The first one was an address I got from a local provider in the next town south of us a couple of years earlier. It was one of those things where you brought your desktop computer down to this brick and mortar store and they configured it for you on the spot, and then they sent you an annual bill. It never really worked right, though. One time I remember bringing my computer back to the store to complain about the lack of functionality and the boss of the store was there at the time. He got mad at me. “Why is it always my fault?” he asked me. “I don’t know, Matt,” I told him. “Precedent?”
So when a new brick and mortar store selling email services opened up a couple of blocks from where Kim and I were living, we switched.
It’s been a while since then. They were the local provider that hosted my first blog, which ran from 1999-2004. It hosted the web site for the homemade soap business that Kim and I ran from 1998-2005, and for which I still get credit card offers. Got one last week, in fact, along with a solicitation from a recruiting firm to look for workers to help us market soap that we haven’t made since the Bush years.
The provider moved away from that local shop more than a decade ago. Maybe two decades. It eventually ended up a few towns north of us.

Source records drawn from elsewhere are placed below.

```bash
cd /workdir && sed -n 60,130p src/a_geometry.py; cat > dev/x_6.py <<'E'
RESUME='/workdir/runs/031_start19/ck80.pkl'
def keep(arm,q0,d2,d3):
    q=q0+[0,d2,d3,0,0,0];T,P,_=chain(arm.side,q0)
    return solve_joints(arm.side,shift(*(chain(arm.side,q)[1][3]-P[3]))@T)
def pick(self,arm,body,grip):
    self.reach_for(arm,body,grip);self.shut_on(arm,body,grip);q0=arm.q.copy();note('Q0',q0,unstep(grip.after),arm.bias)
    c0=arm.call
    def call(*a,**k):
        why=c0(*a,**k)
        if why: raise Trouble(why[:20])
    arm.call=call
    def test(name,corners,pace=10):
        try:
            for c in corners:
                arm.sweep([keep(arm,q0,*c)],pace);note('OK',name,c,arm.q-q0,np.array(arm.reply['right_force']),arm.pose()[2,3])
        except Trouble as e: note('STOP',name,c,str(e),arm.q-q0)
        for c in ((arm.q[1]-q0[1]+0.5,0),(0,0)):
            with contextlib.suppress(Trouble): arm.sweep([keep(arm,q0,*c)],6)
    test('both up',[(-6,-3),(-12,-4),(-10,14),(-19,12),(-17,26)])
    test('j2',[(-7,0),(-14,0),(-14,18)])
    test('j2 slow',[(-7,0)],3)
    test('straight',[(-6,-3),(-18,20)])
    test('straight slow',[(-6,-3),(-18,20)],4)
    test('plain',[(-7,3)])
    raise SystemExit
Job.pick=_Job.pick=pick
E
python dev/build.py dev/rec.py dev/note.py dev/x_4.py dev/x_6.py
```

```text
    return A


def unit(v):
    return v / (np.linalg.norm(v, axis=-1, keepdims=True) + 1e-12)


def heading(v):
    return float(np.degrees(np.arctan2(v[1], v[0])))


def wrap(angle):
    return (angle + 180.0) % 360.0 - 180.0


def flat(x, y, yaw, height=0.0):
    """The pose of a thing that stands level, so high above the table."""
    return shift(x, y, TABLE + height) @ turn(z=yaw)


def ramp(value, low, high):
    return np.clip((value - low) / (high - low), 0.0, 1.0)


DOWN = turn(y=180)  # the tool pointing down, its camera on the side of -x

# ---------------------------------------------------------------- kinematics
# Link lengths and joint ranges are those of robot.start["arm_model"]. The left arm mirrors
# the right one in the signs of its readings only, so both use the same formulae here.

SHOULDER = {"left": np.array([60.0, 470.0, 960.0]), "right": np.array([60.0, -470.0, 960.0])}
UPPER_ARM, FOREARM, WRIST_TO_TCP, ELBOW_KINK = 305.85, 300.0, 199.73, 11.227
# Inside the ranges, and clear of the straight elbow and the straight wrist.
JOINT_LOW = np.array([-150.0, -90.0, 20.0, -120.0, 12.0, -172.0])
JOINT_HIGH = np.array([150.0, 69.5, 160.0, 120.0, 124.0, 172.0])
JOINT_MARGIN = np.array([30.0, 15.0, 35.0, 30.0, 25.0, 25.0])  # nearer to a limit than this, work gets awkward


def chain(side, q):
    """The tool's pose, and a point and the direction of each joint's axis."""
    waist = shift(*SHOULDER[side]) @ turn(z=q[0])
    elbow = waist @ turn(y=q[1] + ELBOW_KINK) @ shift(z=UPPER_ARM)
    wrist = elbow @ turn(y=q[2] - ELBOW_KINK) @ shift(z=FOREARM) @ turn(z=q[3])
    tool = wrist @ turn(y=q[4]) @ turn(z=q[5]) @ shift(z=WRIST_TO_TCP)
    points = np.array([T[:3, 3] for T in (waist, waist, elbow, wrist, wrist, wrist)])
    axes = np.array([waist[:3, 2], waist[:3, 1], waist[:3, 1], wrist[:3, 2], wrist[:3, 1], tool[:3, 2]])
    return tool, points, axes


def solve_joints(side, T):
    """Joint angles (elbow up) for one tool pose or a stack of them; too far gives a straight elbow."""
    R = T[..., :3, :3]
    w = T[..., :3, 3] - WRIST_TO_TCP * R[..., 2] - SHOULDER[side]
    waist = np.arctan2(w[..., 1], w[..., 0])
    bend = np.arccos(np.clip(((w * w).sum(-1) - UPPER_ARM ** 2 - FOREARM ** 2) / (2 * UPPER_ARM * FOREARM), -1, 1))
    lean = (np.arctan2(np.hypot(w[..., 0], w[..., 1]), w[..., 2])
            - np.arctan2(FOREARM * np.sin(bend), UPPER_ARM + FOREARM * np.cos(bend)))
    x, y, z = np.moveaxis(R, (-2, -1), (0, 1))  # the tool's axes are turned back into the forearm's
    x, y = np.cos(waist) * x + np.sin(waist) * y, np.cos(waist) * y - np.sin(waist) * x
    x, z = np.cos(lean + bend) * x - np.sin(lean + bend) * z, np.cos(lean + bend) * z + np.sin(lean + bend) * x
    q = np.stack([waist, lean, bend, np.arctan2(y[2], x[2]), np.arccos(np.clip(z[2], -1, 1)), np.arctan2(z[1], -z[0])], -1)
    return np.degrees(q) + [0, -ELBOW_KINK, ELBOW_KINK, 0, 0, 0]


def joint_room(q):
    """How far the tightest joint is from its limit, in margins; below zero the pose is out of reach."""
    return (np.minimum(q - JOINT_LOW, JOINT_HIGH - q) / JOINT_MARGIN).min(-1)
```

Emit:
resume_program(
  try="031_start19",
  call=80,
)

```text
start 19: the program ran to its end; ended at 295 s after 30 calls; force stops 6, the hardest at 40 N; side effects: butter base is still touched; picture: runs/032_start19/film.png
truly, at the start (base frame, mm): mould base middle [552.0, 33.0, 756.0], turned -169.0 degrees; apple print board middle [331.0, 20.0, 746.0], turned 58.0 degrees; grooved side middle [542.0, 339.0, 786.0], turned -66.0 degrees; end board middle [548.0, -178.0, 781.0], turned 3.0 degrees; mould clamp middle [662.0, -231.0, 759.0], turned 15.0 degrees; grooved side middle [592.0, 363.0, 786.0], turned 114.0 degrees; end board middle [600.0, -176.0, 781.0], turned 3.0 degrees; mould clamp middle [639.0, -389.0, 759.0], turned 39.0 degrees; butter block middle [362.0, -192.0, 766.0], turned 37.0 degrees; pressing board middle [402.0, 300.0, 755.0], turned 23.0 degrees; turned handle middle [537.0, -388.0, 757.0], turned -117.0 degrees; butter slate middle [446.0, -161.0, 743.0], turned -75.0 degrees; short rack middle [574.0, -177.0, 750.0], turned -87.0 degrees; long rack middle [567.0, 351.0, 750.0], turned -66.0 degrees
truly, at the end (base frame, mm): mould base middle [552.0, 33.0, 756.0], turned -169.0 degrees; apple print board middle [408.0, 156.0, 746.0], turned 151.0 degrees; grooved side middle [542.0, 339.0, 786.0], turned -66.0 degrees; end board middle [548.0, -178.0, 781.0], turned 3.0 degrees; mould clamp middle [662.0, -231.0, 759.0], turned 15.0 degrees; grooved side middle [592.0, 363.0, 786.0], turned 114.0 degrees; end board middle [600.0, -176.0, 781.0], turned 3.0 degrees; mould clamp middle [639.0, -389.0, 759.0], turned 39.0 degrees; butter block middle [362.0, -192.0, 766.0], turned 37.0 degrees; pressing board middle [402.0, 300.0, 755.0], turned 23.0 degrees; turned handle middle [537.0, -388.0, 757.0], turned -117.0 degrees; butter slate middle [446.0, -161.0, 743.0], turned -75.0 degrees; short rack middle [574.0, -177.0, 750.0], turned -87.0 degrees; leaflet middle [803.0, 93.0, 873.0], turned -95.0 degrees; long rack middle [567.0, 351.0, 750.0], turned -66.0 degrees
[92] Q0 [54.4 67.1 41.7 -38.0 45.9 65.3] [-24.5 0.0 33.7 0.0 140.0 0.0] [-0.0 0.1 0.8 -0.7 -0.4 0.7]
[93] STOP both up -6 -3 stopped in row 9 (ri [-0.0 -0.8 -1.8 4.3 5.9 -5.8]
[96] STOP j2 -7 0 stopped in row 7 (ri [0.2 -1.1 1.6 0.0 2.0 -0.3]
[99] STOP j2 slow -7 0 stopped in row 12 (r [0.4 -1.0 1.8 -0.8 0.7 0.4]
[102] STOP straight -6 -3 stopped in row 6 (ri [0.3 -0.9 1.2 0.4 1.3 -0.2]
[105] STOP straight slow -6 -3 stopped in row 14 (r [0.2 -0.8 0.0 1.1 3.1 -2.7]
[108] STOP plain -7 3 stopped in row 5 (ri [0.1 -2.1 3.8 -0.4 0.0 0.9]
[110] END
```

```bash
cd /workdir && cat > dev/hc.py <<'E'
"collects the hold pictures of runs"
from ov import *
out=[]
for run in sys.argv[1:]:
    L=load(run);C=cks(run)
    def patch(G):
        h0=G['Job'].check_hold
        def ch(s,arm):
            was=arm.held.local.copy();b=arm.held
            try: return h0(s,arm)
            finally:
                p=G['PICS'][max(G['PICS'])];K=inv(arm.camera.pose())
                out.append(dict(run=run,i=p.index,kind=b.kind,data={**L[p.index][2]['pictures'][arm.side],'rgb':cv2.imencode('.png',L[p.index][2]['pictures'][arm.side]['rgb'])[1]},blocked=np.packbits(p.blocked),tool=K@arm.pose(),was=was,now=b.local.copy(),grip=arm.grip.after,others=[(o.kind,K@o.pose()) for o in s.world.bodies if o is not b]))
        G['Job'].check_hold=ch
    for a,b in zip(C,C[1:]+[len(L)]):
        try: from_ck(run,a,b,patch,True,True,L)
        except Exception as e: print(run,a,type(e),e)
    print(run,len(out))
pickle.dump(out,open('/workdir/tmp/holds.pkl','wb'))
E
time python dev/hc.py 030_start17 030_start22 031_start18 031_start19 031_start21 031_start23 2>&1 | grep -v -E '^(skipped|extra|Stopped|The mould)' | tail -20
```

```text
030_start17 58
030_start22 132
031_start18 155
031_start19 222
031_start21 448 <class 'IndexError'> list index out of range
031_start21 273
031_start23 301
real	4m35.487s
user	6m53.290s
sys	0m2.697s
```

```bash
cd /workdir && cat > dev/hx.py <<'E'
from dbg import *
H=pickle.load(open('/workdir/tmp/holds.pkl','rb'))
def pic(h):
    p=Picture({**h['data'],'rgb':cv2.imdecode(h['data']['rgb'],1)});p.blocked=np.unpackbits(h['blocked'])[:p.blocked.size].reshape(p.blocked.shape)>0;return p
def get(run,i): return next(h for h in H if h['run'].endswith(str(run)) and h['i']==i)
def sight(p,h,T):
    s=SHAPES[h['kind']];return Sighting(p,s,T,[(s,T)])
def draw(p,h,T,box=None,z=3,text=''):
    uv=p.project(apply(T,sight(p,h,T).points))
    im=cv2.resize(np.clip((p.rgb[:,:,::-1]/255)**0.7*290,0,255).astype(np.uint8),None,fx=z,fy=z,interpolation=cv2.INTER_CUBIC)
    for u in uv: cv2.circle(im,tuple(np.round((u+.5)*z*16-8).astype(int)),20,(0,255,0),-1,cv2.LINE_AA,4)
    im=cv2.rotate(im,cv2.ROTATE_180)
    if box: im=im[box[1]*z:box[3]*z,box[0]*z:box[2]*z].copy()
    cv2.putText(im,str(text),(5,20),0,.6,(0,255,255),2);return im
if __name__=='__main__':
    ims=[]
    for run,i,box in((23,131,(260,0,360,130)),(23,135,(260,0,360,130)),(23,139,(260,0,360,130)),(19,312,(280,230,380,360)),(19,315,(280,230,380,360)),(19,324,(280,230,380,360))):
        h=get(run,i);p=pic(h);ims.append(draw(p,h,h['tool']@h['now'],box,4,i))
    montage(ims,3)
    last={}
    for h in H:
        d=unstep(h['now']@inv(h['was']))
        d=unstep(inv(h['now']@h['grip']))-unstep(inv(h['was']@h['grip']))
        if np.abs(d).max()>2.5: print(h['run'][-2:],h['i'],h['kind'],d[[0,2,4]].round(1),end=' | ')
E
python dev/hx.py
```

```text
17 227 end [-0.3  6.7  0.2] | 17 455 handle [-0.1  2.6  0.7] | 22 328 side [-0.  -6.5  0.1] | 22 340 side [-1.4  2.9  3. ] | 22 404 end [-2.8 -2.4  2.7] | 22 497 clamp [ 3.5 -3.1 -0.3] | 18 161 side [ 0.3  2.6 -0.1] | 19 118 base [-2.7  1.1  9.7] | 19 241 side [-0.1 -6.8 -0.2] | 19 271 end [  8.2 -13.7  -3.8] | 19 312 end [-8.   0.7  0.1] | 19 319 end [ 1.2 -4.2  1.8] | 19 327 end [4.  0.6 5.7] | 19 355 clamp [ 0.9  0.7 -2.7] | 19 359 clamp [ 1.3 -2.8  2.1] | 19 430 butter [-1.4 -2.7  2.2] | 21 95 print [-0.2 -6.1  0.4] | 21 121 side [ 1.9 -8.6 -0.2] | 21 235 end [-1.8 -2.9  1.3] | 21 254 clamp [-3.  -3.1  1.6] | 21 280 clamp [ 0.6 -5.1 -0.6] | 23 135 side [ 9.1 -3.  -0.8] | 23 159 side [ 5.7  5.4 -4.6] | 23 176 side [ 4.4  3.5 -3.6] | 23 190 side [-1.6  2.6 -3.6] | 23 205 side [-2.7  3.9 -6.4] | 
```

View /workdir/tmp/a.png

And it’s been slowly dying on the vine for much of that time.
My original plan was to keep the address until my mother passed away, since she was the main person who used it by then, but even after that there were always more pressing things to do and it was never really a priority. I eventually compiled a list of about 90 accounts that were keyed to that address, though, and last summer I started moving them over to my new email address – at least the ones that I felt were worth moving, which was about a third of them. I don’t need the local public schools to have my email anymore, for example, or the 4H. Those have served their purposes. But the ones that still had some utility I moved over, bit by bit.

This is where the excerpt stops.